Cited in today’s FM newswire:  “Keeping America’s Edge“, Jim Manzi, National Affairs, Winter 2010.  I described this as “Powerful insights from a bright guy.”

I read this quckly (aka sloppy work).  His description of the inherent conflict between cohesion and innovation was interesting {update: and important}, and I skipped over the rest.  Readers have pointed out that much of the rest is absurd.  Here are three examples (this is a dashed off correction).

(1)  America’s military power

“Yet the strategy of giving up and opting out of this international economic competition in order to focus on quality of life is simply not feasible for the United States.

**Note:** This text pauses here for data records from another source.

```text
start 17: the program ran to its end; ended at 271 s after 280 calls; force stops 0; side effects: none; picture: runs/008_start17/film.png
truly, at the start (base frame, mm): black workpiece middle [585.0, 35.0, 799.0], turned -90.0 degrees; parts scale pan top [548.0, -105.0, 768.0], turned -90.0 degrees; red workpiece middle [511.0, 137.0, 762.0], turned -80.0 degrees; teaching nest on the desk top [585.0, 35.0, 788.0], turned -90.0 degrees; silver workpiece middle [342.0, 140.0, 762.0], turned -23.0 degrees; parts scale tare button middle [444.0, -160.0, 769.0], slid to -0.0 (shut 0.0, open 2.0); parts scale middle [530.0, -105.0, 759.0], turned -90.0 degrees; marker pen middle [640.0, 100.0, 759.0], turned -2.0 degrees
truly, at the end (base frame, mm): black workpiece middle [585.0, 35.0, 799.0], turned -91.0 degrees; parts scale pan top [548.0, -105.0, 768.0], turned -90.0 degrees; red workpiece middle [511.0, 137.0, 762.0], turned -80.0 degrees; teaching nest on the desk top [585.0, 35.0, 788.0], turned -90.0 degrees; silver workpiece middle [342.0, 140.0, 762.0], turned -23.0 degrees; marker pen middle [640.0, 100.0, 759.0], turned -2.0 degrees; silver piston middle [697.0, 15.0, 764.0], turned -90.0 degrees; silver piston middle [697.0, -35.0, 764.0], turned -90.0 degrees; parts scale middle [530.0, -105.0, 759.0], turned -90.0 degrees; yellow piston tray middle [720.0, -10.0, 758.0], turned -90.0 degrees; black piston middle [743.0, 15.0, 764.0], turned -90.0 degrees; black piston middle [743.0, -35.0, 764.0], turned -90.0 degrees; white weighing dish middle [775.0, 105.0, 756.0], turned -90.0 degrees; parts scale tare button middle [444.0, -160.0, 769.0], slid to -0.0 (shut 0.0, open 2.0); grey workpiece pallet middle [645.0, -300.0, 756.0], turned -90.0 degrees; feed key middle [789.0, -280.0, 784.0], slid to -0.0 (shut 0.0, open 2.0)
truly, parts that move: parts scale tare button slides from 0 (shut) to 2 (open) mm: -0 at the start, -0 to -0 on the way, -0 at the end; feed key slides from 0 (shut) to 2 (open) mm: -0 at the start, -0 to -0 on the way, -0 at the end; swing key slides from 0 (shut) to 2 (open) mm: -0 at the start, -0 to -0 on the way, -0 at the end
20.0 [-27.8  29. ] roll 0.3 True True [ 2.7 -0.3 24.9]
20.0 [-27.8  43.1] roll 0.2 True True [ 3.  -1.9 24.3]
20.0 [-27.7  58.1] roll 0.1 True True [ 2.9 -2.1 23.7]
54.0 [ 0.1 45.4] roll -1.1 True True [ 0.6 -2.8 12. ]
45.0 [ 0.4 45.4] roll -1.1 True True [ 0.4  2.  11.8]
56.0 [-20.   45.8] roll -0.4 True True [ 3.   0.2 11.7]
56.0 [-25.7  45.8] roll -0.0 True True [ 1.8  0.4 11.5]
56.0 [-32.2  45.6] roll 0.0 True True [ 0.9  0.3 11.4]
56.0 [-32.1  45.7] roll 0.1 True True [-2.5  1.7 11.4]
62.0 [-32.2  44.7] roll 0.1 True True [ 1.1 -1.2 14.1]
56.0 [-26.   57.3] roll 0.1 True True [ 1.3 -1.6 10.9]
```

Europeans can get away with it only because they benefit from the external military protection America provides; we, however, have no similar guardian to turn to.”

Our armored legions are protecting Europe from … what?  If we’re protecting them, let’s charge them for it.  That will show what value the EU places on our military support.  I’ll bet their bid would be tiny.

(2)  Average living standards

” First, average living standards have continued to rise since 1980.”

The mean has risen.  The median has risen far less (or even fallen, depending on the metric used), because the growth has been concentrated at the top.  Manzi knows this , at some level, as seen in his discussion about rising inequality.  {Update:  this was poorly expressed.  Manzi’s statement IMO is not accurate, for reasons Manzi himself explains in his article’s discussion of rising inequality — IMO the central part of the article).

(3)  US manufacturing

I missed this, somehow.  Manzi shows this graph, which is misleading.

Manufacturing output is best measured by using value-added, not gross output.  The BEA shows that manufacturing was 20% of GDP in 1980 — and 11.5% in 2008.